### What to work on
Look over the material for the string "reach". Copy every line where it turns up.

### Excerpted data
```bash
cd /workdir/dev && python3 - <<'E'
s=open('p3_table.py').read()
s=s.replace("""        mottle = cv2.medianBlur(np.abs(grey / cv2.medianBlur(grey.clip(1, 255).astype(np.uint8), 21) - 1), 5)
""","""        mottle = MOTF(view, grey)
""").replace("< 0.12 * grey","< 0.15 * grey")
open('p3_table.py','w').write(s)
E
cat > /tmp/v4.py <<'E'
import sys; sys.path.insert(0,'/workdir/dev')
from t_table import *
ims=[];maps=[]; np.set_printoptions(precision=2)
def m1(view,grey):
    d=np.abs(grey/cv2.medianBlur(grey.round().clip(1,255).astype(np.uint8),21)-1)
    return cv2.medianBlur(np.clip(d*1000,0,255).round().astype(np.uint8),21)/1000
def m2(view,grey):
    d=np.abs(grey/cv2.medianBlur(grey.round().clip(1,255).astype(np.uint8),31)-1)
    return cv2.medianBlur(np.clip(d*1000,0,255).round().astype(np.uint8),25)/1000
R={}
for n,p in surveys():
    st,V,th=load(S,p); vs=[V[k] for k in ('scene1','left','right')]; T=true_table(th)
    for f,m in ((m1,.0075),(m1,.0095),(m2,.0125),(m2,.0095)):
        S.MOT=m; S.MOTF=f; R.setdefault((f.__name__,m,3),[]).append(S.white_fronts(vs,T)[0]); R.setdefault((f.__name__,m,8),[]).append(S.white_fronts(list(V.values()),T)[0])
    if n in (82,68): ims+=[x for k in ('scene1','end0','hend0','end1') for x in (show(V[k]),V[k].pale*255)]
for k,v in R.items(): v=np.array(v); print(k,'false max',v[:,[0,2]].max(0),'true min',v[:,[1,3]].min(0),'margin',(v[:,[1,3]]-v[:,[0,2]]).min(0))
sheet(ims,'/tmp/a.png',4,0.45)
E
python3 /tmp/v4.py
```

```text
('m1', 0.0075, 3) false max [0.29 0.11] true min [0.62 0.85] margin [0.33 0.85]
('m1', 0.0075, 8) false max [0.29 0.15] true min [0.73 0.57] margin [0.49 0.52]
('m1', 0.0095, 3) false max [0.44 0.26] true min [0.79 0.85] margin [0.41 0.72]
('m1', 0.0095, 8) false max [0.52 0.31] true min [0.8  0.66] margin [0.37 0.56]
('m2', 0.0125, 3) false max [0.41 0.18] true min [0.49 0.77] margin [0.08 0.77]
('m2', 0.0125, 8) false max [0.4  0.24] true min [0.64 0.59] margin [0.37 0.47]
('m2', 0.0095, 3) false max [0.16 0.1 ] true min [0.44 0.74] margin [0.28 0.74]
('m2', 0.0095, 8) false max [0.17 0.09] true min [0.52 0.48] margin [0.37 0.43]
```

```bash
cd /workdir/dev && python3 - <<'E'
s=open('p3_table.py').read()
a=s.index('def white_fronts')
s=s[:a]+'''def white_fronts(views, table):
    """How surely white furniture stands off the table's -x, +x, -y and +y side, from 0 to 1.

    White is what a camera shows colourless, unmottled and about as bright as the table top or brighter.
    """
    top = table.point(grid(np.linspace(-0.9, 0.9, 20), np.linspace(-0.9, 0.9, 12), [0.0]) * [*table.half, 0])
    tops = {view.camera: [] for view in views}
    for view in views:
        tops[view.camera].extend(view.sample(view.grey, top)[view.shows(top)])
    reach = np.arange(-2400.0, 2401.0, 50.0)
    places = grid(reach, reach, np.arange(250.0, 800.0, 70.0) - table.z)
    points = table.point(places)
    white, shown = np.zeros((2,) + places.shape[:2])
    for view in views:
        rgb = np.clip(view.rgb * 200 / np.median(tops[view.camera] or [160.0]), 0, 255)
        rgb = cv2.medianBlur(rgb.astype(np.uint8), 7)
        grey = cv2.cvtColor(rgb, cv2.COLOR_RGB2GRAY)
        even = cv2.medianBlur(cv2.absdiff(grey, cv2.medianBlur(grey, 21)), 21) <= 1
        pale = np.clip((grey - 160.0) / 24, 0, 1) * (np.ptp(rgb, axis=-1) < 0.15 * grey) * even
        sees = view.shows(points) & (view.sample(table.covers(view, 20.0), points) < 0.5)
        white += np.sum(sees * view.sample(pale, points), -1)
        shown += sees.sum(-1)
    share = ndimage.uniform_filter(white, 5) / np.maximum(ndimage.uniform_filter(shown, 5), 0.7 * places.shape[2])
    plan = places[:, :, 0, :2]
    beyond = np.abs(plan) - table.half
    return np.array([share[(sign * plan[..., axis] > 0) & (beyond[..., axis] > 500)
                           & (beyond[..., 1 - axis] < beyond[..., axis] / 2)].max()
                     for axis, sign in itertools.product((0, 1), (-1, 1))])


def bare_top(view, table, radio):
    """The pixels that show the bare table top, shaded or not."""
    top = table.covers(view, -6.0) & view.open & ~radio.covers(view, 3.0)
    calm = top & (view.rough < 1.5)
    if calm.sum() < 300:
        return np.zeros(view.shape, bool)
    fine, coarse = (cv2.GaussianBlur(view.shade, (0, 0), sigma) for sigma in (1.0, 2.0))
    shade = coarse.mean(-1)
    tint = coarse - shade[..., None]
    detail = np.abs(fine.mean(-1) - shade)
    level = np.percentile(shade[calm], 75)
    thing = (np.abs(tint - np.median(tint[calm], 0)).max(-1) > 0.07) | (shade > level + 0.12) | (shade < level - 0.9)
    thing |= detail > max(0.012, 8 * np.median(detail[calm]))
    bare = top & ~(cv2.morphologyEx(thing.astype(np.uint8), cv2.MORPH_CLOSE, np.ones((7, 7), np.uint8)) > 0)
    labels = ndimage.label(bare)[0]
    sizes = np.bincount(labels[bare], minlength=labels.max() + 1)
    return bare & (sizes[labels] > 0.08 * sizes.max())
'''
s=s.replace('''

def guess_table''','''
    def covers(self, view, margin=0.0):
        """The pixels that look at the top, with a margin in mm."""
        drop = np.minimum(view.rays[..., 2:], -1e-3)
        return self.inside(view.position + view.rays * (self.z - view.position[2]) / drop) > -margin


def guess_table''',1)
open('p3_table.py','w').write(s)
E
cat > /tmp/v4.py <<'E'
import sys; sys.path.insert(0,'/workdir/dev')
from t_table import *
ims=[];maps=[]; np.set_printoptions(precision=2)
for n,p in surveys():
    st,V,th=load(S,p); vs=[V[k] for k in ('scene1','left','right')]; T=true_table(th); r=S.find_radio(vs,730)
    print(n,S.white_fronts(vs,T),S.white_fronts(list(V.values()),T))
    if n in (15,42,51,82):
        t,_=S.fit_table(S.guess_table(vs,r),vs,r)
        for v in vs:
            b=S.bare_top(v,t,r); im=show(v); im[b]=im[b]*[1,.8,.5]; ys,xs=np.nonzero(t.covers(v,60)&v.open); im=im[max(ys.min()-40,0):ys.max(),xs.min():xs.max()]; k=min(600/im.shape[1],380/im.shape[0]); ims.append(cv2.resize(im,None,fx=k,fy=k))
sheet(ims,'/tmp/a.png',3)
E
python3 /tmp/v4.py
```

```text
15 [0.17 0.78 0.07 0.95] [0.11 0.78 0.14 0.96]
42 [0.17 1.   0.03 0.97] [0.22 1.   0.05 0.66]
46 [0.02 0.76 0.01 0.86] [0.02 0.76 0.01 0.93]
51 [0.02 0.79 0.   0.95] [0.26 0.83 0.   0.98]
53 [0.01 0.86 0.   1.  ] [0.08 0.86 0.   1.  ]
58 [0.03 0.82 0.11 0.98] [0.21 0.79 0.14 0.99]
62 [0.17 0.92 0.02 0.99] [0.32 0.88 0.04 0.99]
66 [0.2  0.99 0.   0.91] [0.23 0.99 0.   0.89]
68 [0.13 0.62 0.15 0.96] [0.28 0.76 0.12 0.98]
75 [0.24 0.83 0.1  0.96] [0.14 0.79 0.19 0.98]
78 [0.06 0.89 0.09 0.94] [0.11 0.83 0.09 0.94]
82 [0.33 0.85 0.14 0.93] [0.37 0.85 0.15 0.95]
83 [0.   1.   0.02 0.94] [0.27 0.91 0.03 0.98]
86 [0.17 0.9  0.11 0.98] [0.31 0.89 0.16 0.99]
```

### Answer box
    reach = np.arange(-2400.0, 2401.0, 50.0)
    places = grid(reach, reach, np.arange(250.0, 800.0, 70.0) - table.z)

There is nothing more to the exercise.